樹木:人間って、みんな裏表があって、全てが本物ではないの。もし全てが本物で正義ばっかりだったら、息が詰まってつまらないし、寂しいものになるんじゃないかしら。
そして、電通という会社は、作り手と一般の人をつないで、世の中を面白くしていく。非常にいい職業だと思っています。
佐々木:ありがとうございます。今日は希林さんがいらっしゃる前に、「かえって良かった」というテーマで話していたんです。自分の不幸話とか、ついていなかったことは、今になってみると全部良かったと思えるという話です。
樹木:でもそれはね、佐々木さんの能力なんですよ。いろんな嫌なことが、全部「良かった」になるわけがないんです。「良かった」にしていった、佐々木さんの受け取り方ですよ。
昔、箭内道彦さんからの依頼でリクルート「ゼクシィ」のCMで、内田裕也さんと私の夫婦で出演しましょうということになって。結婚の雑誌だから、離れた夫婦は良くないんじゃないかと、みんなは反対するけど出ることにしたんです。
そのオンエアがちょうど終わった日でしたね。内田さんが逮捕されてしまいましてね。ああ、悪いことしたな。クライアントに本当に迷惑をかけたな、と思っておりましたら、クライアントも太っ腹で、オンエアが終わっていたのでそれでいいことにしてくれたんです。
その後に、その第2弾を作ると言われて、どうしましょうかと。同じシチュエーションで、夫の位置には誰もいない。私が一人で座っていて、山頭火の句をアレンジした「やっぱり一人がよろしい雑草。やっぱり一人じゃさみしい雑草」とつぶやこうということになりました。

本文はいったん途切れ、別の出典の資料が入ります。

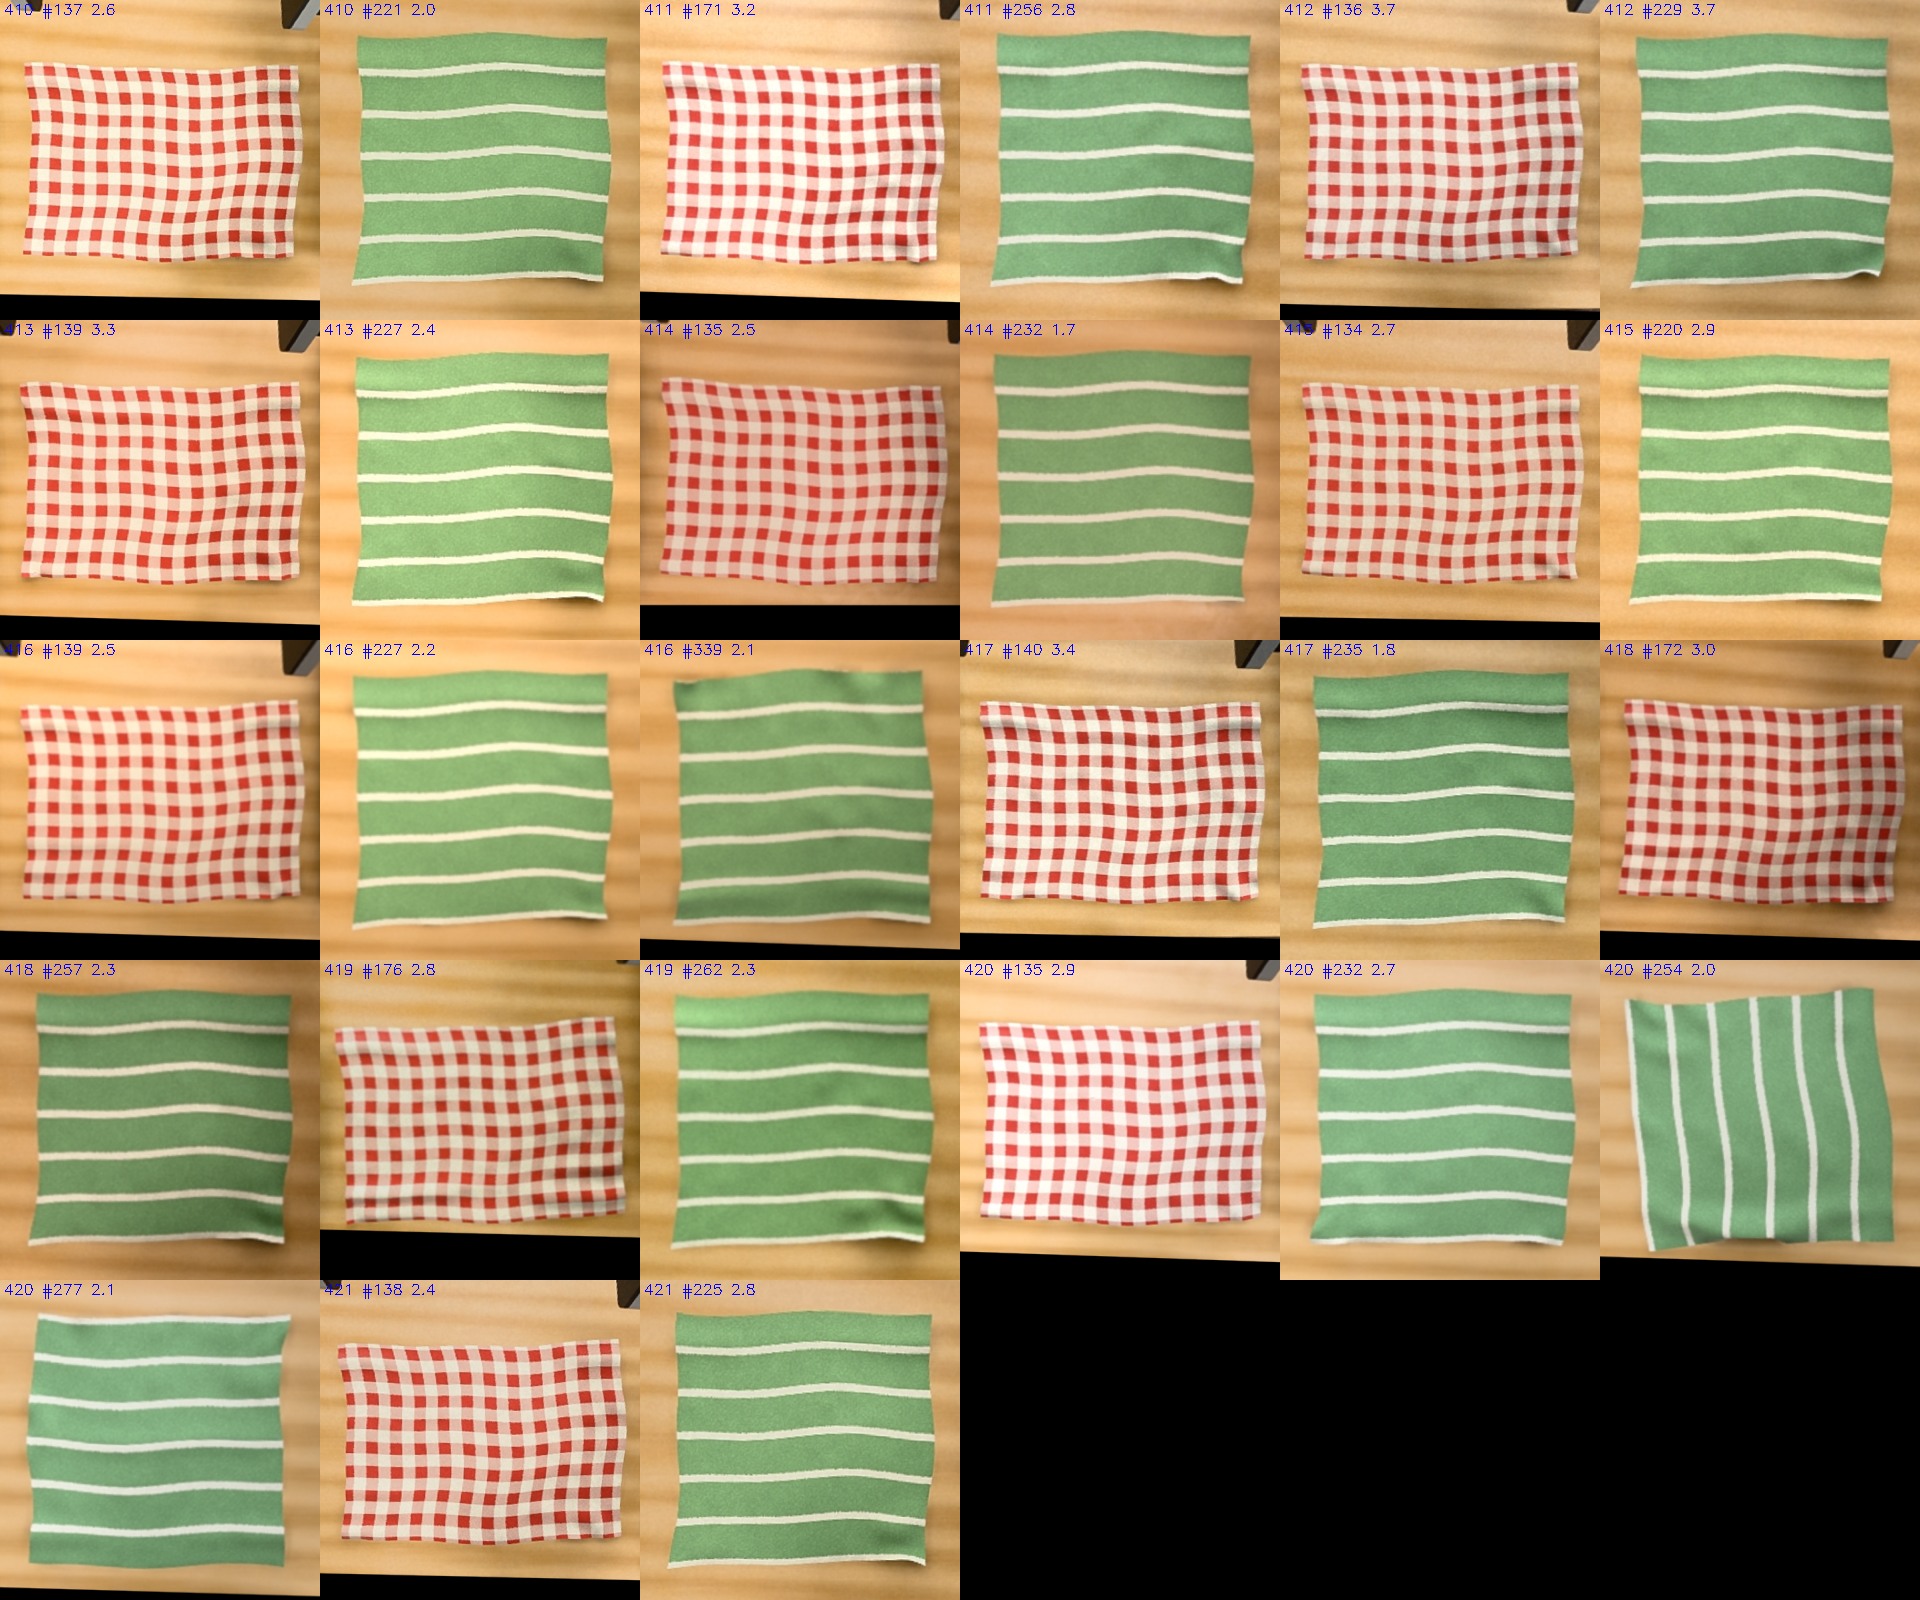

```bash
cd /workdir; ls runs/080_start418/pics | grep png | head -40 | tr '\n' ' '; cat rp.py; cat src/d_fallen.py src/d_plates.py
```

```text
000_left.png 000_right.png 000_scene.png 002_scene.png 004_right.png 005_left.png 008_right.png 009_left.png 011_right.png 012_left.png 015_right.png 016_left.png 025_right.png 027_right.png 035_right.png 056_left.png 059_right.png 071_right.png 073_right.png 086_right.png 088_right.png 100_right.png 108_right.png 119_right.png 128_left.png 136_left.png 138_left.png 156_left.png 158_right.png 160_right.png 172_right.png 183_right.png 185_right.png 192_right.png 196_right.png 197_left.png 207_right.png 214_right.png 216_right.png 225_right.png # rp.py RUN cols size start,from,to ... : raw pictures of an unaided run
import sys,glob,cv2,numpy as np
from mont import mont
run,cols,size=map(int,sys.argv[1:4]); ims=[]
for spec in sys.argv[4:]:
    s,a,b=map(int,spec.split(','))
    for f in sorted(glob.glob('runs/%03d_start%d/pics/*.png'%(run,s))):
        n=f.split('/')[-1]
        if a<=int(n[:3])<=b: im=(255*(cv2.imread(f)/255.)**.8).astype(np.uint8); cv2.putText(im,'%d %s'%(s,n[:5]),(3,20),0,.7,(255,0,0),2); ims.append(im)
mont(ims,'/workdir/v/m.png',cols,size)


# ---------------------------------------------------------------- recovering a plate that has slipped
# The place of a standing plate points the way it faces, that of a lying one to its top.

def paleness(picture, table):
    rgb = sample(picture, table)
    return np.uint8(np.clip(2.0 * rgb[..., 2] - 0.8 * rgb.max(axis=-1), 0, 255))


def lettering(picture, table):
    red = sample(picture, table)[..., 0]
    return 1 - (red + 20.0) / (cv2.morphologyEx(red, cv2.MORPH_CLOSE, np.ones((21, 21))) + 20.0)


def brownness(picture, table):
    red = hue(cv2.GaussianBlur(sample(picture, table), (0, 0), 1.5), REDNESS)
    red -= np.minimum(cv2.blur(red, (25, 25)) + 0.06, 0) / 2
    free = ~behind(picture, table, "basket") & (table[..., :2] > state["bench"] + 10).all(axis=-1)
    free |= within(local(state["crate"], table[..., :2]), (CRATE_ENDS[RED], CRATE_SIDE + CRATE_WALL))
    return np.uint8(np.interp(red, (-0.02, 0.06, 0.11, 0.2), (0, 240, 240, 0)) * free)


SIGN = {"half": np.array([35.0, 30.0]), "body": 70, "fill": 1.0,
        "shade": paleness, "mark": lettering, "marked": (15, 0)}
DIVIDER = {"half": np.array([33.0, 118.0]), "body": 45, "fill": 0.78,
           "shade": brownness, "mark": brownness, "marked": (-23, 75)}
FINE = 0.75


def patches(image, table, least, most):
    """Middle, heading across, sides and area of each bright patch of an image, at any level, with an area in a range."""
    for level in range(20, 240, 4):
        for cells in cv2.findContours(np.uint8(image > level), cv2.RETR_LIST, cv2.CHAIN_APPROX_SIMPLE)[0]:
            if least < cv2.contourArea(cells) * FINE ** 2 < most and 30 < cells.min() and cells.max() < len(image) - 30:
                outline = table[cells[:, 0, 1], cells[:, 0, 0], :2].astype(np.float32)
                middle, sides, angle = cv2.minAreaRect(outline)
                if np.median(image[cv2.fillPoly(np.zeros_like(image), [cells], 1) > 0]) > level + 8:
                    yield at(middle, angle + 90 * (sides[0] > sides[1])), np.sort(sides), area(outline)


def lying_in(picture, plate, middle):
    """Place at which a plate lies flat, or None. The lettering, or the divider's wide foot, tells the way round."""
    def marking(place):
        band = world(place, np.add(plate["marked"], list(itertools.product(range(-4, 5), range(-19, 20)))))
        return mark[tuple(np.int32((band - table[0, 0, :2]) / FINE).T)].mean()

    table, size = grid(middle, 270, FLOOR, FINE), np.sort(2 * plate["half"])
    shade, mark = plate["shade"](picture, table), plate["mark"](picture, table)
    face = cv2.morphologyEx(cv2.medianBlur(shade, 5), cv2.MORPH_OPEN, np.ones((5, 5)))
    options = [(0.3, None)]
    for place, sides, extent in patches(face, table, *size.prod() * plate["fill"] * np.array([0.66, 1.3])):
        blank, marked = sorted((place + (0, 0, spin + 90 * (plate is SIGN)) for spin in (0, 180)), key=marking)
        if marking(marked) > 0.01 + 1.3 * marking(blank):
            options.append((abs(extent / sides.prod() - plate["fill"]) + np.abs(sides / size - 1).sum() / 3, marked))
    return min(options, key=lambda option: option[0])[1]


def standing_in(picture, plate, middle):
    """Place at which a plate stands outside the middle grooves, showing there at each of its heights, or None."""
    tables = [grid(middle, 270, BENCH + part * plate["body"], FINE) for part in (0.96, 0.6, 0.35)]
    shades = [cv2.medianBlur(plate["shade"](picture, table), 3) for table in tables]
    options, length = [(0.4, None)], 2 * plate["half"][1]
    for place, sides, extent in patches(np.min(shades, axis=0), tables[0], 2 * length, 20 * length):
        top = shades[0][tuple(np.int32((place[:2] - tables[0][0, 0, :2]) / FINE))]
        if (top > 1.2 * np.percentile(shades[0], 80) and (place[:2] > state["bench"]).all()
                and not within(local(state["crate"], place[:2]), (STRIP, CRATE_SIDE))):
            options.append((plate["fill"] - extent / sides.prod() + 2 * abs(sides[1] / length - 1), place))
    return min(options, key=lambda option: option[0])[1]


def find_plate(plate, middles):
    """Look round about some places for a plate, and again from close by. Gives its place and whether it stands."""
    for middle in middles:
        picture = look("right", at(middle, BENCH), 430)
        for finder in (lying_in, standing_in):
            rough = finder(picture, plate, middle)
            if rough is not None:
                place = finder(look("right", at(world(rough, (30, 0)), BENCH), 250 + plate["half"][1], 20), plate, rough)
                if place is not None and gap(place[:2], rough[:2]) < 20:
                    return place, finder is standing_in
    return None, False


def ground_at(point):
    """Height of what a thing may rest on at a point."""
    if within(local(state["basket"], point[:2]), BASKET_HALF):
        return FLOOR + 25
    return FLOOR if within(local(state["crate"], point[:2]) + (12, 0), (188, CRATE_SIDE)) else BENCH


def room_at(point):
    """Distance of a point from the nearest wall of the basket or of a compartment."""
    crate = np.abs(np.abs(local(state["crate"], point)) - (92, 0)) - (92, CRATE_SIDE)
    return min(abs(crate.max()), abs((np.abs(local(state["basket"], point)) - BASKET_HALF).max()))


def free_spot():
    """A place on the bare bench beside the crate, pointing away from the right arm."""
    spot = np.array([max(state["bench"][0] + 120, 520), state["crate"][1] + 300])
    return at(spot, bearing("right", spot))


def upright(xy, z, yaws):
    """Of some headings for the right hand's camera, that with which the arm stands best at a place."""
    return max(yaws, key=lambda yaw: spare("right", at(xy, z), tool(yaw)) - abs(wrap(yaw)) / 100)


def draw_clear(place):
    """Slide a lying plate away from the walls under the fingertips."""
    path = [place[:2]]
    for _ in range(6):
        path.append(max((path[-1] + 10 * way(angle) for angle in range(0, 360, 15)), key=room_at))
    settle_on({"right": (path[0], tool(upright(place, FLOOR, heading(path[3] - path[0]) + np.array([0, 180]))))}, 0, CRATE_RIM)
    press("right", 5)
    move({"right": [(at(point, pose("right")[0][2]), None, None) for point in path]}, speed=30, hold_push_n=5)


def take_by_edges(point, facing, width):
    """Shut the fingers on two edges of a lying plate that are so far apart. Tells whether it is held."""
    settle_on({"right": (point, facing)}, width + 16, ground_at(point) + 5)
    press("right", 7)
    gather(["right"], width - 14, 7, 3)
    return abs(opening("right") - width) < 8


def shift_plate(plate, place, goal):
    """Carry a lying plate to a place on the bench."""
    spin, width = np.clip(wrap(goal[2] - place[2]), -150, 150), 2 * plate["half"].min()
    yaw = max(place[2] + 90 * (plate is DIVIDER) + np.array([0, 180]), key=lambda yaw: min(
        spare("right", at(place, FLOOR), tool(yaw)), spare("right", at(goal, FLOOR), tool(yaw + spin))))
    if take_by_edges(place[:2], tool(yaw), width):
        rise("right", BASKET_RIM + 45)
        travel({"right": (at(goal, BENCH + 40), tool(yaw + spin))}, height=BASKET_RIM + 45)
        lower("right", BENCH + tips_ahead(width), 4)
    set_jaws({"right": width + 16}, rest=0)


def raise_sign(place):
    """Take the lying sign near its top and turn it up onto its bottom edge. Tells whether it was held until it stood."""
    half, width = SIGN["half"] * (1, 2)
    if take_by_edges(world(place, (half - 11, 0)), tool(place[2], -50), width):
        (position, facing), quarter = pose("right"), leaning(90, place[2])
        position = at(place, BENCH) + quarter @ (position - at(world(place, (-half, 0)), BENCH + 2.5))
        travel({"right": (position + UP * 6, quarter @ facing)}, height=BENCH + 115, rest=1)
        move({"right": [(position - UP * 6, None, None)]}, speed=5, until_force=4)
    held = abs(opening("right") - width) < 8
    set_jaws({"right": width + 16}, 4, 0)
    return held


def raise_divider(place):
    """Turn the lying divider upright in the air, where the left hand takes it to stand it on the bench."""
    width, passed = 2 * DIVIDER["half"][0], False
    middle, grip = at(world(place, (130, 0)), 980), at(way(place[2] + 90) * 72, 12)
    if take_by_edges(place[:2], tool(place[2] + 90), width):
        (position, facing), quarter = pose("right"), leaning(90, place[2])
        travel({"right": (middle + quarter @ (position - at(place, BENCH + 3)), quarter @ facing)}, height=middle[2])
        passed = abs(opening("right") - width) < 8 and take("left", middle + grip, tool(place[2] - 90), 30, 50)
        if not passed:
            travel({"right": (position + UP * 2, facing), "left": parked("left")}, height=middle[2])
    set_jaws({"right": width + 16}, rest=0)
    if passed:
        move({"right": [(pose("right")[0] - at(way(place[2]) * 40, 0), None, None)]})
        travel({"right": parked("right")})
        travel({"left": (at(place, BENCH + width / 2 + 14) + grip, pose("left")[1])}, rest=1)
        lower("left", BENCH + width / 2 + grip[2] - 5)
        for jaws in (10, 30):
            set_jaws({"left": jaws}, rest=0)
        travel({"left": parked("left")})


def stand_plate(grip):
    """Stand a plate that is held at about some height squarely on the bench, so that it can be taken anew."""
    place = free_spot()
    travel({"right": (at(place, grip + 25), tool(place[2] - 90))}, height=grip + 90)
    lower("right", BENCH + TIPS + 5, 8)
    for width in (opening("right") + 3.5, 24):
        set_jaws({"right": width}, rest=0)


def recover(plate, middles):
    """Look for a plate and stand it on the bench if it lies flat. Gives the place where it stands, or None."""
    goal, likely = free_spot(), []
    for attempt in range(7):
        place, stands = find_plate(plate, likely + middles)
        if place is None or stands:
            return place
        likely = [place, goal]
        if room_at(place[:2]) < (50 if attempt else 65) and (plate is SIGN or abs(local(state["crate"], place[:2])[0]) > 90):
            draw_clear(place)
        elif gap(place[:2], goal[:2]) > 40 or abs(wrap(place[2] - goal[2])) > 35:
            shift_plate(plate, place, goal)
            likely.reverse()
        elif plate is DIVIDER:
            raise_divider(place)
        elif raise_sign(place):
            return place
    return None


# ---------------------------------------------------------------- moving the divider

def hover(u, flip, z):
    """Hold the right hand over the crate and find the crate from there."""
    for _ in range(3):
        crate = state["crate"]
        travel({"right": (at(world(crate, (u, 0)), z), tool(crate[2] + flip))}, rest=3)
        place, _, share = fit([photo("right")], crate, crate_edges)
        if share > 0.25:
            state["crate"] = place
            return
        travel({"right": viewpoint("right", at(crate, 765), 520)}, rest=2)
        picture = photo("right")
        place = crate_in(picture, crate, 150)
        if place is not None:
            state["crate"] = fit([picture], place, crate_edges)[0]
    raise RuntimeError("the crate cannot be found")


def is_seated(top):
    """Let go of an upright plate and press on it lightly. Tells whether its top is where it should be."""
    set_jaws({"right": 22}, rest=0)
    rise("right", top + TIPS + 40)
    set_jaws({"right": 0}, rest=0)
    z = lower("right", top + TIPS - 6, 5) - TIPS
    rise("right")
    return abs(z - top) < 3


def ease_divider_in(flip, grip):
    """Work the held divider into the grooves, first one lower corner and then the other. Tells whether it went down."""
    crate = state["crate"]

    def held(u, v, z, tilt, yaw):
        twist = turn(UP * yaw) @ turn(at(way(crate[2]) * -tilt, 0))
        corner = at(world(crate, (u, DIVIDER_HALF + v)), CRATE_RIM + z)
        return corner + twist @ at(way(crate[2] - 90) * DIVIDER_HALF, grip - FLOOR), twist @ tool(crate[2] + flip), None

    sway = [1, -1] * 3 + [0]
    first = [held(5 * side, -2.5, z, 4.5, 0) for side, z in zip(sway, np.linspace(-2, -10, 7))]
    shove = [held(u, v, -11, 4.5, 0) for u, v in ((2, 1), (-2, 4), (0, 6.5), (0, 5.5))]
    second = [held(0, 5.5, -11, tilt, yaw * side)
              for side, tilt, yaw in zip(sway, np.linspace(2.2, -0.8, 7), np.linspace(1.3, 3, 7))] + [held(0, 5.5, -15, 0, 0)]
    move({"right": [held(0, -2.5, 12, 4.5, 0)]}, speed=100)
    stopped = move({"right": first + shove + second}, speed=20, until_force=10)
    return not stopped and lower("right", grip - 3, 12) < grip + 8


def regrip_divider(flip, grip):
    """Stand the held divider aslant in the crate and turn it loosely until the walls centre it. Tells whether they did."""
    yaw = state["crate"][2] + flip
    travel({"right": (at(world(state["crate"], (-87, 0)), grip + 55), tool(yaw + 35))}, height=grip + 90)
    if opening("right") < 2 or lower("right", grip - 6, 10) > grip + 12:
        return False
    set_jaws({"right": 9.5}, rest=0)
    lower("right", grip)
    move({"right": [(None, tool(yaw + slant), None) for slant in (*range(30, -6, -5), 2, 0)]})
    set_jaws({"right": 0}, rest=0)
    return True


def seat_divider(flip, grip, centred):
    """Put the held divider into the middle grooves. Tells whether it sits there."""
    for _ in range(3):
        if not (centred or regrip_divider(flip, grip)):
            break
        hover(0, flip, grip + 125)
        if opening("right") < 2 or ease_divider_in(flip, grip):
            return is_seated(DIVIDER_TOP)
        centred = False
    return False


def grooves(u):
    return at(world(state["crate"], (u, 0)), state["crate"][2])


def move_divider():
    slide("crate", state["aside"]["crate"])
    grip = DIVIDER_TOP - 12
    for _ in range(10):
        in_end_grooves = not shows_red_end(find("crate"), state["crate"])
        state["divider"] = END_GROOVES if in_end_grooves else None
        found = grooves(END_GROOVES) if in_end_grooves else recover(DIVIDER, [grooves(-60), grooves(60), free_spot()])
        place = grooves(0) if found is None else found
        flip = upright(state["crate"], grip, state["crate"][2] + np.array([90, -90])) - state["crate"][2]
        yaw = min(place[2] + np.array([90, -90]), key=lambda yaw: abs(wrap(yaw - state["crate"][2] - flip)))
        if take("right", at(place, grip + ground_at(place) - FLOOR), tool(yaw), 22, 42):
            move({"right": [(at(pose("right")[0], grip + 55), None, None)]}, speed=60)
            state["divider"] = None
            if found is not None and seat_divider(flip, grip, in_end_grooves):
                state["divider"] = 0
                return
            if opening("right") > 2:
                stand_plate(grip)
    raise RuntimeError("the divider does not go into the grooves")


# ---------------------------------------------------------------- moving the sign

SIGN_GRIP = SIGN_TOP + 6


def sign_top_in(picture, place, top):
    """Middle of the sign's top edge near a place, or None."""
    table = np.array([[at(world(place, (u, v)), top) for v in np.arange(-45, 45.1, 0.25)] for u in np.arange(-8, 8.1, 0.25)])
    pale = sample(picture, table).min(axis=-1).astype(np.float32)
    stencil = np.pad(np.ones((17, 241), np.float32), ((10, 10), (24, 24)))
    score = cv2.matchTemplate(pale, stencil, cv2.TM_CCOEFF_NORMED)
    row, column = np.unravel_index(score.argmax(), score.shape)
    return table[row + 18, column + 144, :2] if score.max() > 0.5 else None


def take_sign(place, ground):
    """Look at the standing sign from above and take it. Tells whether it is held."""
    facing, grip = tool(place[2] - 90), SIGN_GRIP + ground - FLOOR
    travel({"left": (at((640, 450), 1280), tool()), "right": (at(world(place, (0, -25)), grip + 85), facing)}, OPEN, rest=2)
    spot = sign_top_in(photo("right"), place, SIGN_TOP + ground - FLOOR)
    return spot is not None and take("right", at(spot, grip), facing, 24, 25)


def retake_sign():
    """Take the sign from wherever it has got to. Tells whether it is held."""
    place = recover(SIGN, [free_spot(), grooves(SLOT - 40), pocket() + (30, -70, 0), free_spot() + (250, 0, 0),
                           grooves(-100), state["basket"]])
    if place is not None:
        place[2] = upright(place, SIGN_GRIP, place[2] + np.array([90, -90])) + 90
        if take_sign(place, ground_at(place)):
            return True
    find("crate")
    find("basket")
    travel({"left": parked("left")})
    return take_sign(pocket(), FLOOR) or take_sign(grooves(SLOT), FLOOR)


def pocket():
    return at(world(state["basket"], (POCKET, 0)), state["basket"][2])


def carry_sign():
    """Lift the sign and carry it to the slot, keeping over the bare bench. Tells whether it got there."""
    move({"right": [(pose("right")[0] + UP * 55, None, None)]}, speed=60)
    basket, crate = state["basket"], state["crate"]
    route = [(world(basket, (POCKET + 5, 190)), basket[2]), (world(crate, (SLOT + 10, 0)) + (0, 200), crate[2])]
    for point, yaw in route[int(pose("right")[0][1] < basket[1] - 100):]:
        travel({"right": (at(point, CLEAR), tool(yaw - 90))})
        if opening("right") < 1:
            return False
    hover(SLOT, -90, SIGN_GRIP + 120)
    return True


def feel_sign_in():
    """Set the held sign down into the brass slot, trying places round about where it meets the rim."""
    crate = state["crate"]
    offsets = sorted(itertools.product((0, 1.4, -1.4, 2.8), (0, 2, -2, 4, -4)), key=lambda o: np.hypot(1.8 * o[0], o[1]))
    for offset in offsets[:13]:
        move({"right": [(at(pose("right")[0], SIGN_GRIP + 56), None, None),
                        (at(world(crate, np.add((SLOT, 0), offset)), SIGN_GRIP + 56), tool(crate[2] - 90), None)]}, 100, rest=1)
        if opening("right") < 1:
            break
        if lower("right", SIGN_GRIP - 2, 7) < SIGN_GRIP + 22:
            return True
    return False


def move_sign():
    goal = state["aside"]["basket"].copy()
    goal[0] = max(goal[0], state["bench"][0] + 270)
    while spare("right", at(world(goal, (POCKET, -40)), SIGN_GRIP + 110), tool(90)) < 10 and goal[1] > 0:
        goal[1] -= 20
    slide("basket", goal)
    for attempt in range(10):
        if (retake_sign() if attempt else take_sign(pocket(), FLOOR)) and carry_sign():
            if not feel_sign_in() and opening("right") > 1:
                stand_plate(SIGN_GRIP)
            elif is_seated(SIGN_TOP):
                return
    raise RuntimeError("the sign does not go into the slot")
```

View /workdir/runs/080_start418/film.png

夫が逮捕されたことは世間にバレているわけですけれど、それを隠してきれいなところだけを見せるのではなくて、全部ひっくるめて、ああいうふうに作っていけたのが、箭内さんの力とそれをOKしたクライアントの包容力。「ああ、えらいことになっちゃった」と思うと、もう果てしなく頭を抱えちゃうんです。そういうのも、佐々木さんがおっしゃる、「かえって良かった」ということかもしれません。
人間の根本のところに遊びも含めた「幅」がある生活をしていると、そういう時にひょいっと力が出るんじゃないかと思います。皆さんの力で「面白かったね」「良かったね」「記憶に残るね」というものに関わることができるのは、なかなかうれしいことなんです。めったにないことですからね。